DANCALIA, uomini nel deserto del sale

#59
17
febbraio
2020

Impugnano bastoni, lunghi e robusti, per sollevare la crosta dell'antico mare. Incidono una fessura a colpi di accetta e poi fanno leva. È una grande fatica. Gridano per lo sforzo. Sono i fokolo, gli estrattori. Fanno il primo lavoro, allargano i confini della cava. Poi affideranno la lastra del sale agli hedele, gli intagliatori che scolpiranno mattoni di sale.

Occorre evitare il giorno, le saline sono uno specchio accecante e non c'è modo di lavorare per il caldo, meglio l'alba e il tramonto. Profili neri di uomini, in un controluce perfetto, sullo sfondo delle montagne e degli argini di sale. Si lavora dalle sei alle dieci del mattino, si lavora la notte al chiarore della luna.

Sono coloni che scendono dall'altopiano per sopravvivere, gente che non ha più nemmeno un orto da coltivare.

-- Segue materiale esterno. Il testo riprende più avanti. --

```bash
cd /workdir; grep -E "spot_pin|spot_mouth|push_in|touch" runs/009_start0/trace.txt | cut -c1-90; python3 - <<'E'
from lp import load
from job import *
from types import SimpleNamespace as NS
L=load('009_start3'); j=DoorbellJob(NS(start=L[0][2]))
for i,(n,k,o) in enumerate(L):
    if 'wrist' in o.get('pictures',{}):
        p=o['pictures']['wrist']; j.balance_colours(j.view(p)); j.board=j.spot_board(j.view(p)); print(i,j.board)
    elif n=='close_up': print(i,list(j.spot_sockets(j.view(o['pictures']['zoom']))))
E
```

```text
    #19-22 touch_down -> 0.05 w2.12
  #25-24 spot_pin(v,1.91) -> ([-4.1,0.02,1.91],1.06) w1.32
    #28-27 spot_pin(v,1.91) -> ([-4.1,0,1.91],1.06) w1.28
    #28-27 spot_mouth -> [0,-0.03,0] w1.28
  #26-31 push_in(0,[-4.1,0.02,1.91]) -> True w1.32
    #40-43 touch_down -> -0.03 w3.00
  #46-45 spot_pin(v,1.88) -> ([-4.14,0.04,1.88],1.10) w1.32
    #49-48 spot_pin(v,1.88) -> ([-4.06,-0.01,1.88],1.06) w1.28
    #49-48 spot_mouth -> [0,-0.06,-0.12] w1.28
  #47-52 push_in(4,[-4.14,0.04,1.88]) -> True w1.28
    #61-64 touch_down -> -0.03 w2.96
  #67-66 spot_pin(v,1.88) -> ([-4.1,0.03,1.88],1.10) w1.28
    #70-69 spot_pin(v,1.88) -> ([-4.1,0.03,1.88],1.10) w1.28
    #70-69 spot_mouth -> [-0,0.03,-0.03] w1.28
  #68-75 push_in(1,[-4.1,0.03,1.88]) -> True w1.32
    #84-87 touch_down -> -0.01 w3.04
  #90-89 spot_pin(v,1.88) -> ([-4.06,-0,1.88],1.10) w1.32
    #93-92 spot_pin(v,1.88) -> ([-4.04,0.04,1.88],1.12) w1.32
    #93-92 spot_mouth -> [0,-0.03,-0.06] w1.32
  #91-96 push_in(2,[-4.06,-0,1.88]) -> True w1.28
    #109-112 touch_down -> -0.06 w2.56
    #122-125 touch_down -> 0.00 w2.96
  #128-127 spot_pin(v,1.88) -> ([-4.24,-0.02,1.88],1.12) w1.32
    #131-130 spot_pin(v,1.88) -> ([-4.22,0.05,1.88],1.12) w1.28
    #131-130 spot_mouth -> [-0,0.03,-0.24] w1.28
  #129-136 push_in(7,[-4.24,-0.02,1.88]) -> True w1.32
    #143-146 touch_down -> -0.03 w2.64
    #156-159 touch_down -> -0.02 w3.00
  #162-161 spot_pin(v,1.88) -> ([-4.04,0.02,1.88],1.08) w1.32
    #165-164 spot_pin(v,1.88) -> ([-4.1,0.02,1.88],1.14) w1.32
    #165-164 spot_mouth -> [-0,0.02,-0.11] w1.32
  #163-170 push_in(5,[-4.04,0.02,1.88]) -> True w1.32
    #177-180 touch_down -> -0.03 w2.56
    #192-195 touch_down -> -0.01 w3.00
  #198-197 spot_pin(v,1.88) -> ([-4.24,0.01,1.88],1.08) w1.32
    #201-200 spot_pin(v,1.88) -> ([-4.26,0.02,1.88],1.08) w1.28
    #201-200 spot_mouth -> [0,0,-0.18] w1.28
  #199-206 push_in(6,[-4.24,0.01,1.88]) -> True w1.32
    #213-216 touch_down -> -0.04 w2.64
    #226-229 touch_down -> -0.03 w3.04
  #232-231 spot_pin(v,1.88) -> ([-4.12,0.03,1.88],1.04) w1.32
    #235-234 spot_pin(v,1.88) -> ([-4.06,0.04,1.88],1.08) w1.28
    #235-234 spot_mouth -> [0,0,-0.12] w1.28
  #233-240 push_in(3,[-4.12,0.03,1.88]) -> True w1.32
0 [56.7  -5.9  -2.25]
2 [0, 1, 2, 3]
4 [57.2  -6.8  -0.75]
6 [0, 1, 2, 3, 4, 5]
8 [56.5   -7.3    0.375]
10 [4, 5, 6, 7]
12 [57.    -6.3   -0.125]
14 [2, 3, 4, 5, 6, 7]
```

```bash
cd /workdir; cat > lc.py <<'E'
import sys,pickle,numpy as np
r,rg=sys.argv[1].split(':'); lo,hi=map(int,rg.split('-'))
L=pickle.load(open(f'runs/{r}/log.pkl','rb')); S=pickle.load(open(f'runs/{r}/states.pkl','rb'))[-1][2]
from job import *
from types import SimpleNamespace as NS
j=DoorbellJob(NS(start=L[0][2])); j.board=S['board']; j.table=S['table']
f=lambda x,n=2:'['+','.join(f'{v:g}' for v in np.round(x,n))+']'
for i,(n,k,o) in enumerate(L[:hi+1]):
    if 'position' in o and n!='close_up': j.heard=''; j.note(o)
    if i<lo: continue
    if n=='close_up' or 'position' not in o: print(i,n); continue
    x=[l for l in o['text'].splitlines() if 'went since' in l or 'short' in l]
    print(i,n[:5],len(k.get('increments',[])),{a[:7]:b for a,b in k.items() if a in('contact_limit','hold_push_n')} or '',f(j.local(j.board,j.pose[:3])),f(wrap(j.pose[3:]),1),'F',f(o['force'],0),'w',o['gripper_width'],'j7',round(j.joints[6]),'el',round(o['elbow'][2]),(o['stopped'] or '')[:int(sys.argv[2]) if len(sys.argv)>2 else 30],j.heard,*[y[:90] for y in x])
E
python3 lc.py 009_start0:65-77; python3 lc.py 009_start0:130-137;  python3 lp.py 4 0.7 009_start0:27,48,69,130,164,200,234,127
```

Gente assediata dalla miseria, profughi di guerra, militari senza più le divise dell'esercito, esuli di una terra diventata arida, delinquenti, prostitute in cerca di mercati, tipacci che sopravvivono solo in questi luoghi.

La piana è ricamata da zolle esagonali che lasciano filtrare rivoli di acqua.

I cammellieri e gli animali calpestano gli orli dei poligoni disegnati sul sale.

I loro passi producono un rumore simile allo scricchiolio di foglie secche.

Il sale sembra una lastra di vetro che rischia di andare in frantumi.

Andrea Semplici, dal libro: "DANCALIA, camminando sul fondo di un mare scomparso."